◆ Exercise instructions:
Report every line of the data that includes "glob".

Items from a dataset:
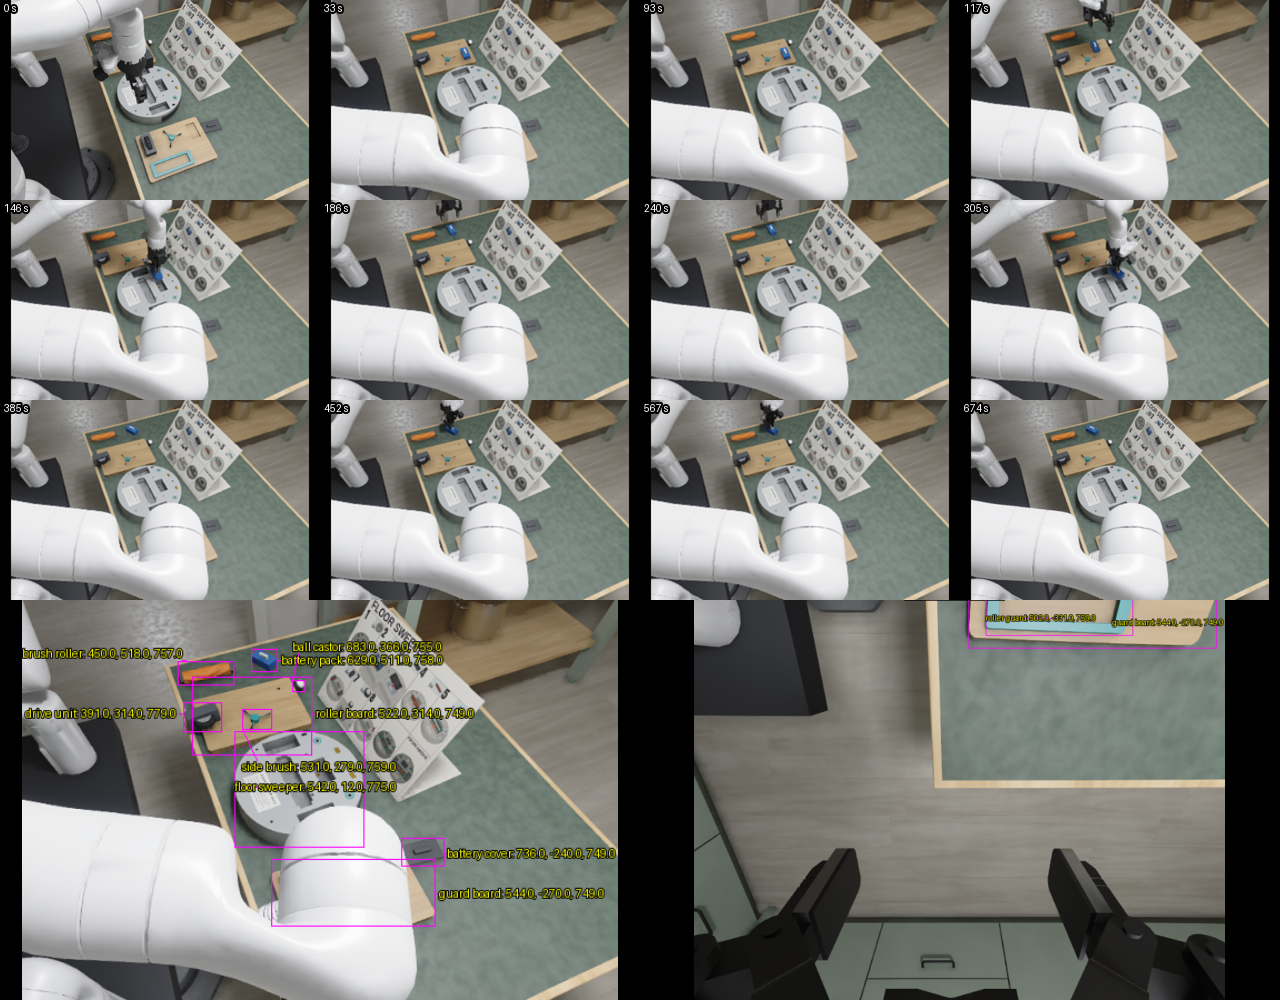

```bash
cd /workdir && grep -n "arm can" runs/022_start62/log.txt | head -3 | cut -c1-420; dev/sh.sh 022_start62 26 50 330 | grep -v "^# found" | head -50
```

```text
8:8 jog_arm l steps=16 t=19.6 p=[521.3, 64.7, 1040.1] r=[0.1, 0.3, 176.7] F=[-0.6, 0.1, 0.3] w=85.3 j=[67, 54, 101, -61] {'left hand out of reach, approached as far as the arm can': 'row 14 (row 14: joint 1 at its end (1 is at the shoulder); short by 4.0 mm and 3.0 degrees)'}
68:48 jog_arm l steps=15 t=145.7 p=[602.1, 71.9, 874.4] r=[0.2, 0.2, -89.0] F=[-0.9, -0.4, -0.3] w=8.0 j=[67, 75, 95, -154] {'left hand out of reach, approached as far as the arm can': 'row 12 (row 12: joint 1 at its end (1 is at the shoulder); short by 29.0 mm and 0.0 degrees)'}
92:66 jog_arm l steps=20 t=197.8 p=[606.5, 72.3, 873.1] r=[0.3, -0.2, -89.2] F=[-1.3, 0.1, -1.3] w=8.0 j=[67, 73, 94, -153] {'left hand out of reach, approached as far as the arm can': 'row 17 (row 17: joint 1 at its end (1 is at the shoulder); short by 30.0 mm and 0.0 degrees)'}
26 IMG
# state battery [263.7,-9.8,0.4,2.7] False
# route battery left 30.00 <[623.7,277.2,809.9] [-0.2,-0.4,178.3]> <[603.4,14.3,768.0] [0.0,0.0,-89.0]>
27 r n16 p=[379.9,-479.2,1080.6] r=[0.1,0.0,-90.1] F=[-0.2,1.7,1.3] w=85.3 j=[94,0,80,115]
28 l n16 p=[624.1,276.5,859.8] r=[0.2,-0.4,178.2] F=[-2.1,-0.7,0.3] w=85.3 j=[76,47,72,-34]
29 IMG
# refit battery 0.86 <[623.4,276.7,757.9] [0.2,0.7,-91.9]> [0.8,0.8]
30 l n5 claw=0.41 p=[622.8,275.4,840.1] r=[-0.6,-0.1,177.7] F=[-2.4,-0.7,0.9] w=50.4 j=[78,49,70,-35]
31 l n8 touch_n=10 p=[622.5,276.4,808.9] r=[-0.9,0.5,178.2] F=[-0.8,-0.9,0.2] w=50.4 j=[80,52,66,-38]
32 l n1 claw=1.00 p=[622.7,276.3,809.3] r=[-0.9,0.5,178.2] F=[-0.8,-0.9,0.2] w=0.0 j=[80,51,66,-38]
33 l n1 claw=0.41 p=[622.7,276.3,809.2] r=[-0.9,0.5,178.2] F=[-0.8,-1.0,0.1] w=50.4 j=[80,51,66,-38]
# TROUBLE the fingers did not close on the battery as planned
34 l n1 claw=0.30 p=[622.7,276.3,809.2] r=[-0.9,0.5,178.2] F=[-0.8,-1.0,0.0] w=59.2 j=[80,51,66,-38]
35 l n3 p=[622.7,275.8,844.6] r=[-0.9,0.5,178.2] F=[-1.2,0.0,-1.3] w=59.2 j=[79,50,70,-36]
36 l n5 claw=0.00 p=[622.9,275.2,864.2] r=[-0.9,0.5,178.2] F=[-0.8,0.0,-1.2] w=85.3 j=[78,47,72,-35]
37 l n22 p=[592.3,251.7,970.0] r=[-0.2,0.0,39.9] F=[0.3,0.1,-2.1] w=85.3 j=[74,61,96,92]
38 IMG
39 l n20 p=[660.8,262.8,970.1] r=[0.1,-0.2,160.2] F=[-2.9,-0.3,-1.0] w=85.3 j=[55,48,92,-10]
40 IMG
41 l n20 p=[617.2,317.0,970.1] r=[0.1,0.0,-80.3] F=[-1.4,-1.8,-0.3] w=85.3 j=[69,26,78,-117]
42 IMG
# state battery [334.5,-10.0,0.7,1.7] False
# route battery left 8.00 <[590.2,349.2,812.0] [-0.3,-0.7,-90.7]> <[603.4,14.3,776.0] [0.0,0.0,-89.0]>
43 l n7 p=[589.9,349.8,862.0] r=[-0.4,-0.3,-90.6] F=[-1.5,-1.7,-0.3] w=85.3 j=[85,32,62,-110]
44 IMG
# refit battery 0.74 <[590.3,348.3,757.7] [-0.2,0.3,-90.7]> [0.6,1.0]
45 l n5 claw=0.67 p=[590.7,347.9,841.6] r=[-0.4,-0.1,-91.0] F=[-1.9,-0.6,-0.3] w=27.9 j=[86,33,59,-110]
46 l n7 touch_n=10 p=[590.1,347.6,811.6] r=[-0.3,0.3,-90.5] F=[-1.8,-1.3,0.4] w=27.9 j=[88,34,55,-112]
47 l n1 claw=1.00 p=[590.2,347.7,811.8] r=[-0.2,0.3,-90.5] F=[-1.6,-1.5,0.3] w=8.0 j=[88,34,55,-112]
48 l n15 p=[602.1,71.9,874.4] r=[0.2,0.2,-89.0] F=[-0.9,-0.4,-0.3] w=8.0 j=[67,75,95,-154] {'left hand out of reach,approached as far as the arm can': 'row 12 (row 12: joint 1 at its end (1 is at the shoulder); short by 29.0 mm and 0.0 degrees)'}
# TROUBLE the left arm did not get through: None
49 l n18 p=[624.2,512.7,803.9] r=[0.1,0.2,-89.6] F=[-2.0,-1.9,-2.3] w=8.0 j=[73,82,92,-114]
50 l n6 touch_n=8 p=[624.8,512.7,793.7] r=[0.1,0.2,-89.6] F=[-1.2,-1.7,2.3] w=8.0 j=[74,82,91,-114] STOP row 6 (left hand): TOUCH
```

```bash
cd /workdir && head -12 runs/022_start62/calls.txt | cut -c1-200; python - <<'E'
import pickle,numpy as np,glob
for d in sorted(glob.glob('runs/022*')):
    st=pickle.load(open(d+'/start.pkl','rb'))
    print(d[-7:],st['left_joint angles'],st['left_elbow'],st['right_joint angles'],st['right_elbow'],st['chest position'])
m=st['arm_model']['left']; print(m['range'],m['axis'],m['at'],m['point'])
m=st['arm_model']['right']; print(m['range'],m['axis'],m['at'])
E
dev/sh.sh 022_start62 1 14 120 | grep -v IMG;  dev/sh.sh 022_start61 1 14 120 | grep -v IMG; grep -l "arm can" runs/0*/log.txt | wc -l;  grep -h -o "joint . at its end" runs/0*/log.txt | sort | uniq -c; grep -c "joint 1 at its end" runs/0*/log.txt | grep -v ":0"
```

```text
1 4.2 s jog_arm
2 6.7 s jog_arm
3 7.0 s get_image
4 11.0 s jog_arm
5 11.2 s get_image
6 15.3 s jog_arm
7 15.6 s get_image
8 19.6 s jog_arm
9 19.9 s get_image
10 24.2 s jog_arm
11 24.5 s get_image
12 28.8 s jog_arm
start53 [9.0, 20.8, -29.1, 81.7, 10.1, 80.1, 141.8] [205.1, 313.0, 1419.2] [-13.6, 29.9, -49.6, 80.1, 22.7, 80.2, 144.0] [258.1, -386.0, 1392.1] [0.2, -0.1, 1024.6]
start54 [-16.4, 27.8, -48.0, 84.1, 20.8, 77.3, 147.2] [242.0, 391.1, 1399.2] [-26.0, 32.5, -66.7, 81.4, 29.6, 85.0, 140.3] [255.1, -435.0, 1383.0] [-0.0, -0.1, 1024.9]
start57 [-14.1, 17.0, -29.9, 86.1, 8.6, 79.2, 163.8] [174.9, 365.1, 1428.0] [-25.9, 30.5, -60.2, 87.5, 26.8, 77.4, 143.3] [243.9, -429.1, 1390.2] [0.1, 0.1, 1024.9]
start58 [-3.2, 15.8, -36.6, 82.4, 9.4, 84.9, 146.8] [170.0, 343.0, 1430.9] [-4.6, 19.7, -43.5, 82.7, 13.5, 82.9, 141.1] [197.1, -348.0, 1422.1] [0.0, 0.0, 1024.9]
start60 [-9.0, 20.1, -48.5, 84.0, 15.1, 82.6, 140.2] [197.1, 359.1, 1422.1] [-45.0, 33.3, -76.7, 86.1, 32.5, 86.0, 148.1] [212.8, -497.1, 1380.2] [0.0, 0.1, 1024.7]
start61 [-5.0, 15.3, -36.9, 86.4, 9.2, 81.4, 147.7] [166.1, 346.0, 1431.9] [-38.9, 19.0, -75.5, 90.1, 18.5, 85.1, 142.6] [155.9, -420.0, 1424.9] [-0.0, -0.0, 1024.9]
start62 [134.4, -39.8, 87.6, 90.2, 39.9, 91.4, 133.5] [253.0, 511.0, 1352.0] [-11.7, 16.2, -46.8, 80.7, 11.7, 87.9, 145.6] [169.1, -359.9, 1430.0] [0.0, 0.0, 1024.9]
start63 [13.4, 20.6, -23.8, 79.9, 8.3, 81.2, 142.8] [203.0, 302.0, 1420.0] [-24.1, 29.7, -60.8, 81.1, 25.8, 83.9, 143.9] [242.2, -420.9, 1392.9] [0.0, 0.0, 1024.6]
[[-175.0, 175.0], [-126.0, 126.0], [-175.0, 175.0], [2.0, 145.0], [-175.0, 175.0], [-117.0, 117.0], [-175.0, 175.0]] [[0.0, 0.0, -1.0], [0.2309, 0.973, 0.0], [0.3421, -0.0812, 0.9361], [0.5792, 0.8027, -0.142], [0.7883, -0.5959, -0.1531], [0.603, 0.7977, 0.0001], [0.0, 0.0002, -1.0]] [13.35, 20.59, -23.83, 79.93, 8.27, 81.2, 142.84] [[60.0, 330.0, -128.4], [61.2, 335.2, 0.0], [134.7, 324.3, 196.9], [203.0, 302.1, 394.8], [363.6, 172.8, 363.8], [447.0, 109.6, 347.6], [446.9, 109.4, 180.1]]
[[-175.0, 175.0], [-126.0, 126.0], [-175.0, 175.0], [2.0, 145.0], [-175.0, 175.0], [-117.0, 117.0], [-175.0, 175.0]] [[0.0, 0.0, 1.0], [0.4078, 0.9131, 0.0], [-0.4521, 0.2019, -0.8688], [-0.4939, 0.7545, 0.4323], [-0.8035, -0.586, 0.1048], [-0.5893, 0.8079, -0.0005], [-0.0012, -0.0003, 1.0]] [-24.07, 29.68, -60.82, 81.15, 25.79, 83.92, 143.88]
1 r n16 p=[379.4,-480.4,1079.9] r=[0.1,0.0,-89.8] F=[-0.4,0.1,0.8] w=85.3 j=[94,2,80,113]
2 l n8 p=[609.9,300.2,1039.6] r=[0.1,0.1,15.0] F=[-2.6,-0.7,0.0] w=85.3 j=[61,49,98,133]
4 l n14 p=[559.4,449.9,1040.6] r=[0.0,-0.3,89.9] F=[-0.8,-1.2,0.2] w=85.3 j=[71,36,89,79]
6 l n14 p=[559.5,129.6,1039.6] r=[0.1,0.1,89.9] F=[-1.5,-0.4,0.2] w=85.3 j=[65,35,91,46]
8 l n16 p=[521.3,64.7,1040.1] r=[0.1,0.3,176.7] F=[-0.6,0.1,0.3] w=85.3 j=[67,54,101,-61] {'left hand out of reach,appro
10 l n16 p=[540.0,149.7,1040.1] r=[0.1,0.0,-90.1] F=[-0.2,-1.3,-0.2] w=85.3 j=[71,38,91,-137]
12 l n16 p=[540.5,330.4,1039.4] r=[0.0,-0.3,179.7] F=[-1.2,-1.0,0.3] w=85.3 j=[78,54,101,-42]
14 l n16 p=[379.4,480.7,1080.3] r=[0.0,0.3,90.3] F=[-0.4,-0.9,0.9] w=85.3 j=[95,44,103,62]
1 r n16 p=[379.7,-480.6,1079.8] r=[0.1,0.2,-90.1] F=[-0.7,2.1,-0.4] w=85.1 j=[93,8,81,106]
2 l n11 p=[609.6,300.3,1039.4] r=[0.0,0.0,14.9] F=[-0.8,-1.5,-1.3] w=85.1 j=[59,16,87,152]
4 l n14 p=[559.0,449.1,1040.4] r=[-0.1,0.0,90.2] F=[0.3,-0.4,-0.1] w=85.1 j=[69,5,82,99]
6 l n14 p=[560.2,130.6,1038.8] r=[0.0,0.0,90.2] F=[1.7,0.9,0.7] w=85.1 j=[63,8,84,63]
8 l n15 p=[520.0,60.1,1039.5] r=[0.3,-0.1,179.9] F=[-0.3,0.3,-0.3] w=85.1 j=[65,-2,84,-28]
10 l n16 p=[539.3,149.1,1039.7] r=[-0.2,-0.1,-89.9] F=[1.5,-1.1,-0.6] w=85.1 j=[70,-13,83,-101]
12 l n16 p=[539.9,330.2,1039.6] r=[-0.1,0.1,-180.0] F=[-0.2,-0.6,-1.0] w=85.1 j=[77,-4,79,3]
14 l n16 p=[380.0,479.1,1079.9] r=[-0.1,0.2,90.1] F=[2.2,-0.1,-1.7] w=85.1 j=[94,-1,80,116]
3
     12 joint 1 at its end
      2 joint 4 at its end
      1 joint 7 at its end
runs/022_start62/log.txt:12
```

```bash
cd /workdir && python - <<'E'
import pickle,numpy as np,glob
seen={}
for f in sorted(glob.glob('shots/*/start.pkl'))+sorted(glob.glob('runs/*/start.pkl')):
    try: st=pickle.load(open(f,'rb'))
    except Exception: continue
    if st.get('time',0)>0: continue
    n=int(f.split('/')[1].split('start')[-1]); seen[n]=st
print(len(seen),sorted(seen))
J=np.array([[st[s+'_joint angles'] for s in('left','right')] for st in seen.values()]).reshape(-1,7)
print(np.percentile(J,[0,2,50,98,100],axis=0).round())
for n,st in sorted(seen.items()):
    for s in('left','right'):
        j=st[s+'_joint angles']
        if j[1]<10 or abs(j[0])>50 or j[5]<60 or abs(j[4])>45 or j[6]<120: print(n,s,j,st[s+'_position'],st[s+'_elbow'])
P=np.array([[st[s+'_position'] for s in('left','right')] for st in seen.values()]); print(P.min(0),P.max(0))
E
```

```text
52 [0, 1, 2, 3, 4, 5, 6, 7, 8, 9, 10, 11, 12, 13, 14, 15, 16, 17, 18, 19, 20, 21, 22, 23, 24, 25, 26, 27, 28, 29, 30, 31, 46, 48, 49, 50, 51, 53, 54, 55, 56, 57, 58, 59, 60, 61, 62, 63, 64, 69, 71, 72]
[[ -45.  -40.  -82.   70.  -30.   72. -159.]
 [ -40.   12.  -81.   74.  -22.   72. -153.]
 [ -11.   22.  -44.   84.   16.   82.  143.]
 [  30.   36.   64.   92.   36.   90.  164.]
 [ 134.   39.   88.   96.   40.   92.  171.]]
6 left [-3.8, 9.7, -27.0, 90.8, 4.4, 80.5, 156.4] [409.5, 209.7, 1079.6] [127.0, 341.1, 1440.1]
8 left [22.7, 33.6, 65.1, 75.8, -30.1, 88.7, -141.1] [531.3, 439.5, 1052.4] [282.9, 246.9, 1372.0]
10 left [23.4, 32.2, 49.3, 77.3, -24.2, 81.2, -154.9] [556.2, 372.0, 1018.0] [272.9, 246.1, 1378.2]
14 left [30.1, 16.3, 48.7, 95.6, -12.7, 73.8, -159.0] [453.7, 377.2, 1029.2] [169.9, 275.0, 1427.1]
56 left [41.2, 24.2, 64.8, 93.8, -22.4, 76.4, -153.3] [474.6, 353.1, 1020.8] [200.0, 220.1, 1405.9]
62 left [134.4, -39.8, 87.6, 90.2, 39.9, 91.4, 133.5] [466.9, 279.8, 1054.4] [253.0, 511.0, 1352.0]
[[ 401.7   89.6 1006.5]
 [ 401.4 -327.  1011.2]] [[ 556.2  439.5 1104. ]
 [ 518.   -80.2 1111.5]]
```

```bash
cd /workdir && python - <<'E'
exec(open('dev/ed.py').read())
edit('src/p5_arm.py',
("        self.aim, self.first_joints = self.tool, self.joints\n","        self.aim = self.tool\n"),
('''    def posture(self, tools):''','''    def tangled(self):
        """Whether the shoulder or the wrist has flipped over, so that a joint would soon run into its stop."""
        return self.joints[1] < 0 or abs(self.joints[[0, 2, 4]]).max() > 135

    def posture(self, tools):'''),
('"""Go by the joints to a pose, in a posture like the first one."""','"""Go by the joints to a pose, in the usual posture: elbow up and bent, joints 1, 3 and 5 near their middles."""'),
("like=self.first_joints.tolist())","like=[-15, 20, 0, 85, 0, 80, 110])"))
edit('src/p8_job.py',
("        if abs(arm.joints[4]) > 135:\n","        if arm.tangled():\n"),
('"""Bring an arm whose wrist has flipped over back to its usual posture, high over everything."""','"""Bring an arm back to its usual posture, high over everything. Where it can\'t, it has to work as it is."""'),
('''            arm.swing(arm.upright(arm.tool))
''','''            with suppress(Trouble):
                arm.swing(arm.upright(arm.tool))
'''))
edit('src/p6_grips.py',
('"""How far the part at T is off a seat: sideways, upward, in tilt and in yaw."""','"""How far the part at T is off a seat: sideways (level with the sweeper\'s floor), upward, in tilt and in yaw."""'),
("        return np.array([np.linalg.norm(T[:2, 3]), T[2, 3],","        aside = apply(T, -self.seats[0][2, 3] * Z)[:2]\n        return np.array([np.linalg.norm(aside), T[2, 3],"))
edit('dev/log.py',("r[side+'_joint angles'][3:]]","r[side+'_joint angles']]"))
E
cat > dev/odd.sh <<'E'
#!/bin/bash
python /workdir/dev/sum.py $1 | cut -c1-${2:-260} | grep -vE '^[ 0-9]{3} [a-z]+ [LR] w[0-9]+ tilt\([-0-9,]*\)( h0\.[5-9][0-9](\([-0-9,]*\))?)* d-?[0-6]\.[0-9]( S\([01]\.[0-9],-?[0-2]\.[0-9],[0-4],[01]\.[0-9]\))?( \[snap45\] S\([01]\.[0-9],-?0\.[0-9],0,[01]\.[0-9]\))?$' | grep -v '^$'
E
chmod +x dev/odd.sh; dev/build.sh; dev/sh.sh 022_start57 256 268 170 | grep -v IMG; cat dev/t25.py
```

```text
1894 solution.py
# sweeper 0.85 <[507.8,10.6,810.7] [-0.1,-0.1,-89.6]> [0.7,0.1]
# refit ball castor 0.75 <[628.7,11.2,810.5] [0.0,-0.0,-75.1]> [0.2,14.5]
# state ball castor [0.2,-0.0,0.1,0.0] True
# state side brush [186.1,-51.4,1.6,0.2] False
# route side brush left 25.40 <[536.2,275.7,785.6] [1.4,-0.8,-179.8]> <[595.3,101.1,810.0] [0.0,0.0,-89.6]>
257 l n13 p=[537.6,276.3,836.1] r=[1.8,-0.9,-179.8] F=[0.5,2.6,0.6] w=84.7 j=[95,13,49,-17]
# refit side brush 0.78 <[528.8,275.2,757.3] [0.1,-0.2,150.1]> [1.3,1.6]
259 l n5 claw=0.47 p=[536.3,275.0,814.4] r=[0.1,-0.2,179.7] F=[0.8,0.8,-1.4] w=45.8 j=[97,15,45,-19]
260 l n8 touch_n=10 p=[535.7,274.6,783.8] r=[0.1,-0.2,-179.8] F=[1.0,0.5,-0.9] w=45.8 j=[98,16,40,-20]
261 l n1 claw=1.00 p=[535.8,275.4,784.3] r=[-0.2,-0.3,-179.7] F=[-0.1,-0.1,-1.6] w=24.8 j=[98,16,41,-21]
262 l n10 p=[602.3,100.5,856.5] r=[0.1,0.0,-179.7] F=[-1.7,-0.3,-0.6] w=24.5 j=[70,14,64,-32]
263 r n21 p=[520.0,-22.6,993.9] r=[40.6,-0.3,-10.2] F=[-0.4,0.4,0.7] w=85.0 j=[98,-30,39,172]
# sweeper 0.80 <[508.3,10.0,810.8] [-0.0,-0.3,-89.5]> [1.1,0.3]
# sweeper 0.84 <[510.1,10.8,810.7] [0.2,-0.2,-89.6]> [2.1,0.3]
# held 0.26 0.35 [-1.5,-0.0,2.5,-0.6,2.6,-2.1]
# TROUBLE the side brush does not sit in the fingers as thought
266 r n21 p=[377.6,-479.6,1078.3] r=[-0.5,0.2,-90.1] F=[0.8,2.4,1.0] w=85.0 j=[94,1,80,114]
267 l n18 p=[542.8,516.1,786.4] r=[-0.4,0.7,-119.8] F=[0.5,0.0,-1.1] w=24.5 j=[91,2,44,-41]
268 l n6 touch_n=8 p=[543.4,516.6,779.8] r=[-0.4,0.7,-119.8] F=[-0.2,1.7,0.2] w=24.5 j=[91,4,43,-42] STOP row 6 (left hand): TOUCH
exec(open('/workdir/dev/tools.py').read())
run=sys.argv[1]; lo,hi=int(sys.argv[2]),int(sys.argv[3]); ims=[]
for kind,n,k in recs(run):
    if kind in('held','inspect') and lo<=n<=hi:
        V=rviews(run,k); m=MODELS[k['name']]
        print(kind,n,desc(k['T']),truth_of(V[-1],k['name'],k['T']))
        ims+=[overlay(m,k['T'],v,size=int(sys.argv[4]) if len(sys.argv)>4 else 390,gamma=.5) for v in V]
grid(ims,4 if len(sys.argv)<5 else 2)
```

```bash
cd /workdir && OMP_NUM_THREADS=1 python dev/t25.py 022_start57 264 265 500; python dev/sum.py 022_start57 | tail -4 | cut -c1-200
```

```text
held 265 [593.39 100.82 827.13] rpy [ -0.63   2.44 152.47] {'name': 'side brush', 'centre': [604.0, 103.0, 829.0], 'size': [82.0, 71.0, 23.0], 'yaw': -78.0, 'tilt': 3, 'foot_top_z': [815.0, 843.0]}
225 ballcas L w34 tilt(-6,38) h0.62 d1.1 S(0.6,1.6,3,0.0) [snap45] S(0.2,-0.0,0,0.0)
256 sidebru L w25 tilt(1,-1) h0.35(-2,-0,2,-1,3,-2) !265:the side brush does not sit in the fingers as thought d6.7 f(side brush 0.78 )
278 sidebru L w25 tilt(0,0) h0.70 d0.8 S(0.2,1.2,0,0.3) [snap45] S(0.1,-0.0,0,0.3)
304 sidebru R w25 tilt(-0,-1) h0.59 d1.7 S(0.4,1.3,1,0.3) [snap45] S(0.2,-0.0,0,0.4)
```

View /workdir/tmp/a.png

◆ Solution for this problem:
import pickle,numpy as np,glob
for d in sorted(glob.glob('runs/022*')):
import pickle,numpy as np,glob
for f in sorted(glob.glob('shots/*/start.pkl'))+sorted(glob.glob('runs/*/start.pkl')):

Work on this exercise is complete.